There are many fights as the lady ninjas take out each of these crazy characters, with an eye-popping highlight being the battle between Yin Su-Li and Hui San Yang. For reasons known only to the director, Su-Li gets her mini-skirt ripped off and then runs into some kind of basement wrestling ring that gets filled up with water. Yang’s dress soon comes off to reveal the most ridiculous handprint bodystocking underneath and the two of them start doing kung fu but soon descend into just wrestling one another in the water. It’s all fairly innocent but somehow feels super-sleazy and lecherous, perhaps on account of how wholly unnecessary it is.
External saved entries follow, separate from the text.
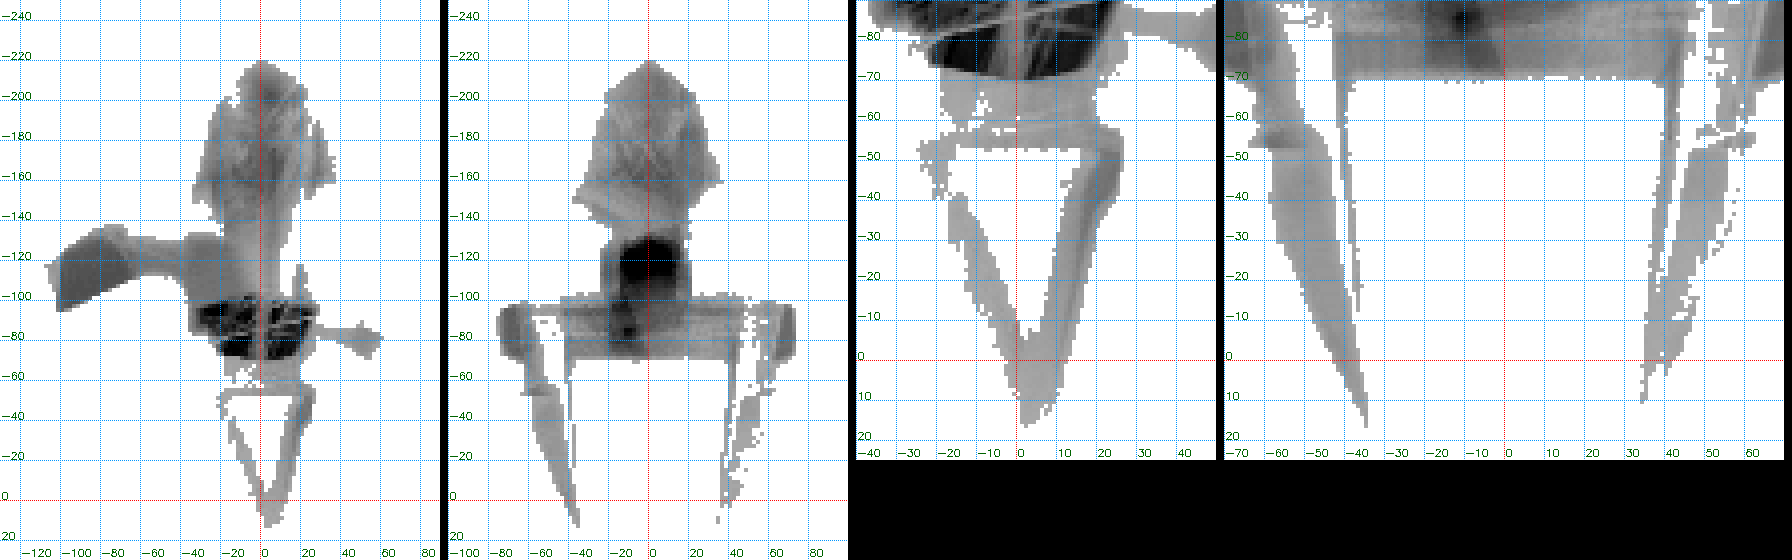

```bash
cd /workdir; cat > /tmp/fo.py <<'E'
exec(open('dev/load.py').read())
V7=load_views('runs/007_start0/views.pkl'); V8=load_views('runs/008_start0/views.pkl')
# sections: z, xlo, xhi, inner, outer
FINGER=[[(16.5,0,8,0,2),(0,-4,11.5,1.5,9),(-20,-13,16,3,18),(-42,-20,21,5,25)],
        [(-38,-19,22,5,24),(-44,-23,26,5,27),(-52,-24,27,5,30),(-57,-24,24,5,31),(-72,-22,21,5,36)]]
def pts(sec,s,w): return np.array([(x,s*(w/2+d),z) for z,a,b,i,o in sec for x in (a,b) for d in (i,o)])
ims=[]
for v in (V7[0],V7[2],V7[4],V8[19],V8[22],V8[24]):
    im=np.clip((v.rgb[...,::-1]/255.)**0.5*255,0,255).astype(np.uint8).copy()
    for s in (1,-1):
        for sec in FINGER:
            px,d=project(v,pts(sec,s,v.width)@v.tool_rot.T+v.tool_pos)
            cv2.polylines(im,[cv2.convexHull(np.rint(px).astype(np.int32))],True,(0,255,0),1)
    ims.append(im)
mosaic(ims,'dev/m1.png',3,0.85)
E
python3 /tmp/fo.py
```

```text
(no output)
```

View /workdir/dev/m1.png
Meanwhile a mysterious dude dressed in a skeleton suit patrols the dark – sometimes stepping into the fray by throwing fire – and, weirdly, it all leads to a surprisingly good twist ending that leaves you feeling like you’ve watched a film with a decent plot rather than just a bunch of sleaze and fighting. The sets and the costumes – while arguably far from authentic – are all nice, it’s well shot and the fight choreography is great, low-down, dirty and very Taiwanese in style. As for the ninjing, we get a lot of top-end magic stuff here – in addition to all the tri-locating, smoke bombs, giant spider-webs and flying, the final fight involves some wicked shuriken tricks, a burrowing ninja and my personal favourite way to end a fight (and indeed a film): an exploding loser.
It’s by no means a classic but Challenge of the Lady Ninja is a solid effort that gives you a few things you’ve not seen before and blends sexploitation and ninjing in an effective, enjoyable way. There are some classic one-liners (“A NINJA CAN GO ANYWHERE!” and “YOU’LL NEVER GET ANYWHERE TORTURING A NINJA!” spring to mind) and Hui San Yang gives a great lead performance. She’s game for pretty much anything; she can act, she can fight, clearly has no fear about doing mad wire stunts and looks fabulous in a whole host of awesome costumes from the skimpy bodystocking through a couple of male drag looks and, of course, her fierce red ninja suit. Between her and director Lee;s effort, they drag this ludicrous film up and make it actually a fun watch for eager ninjologists after something a little different.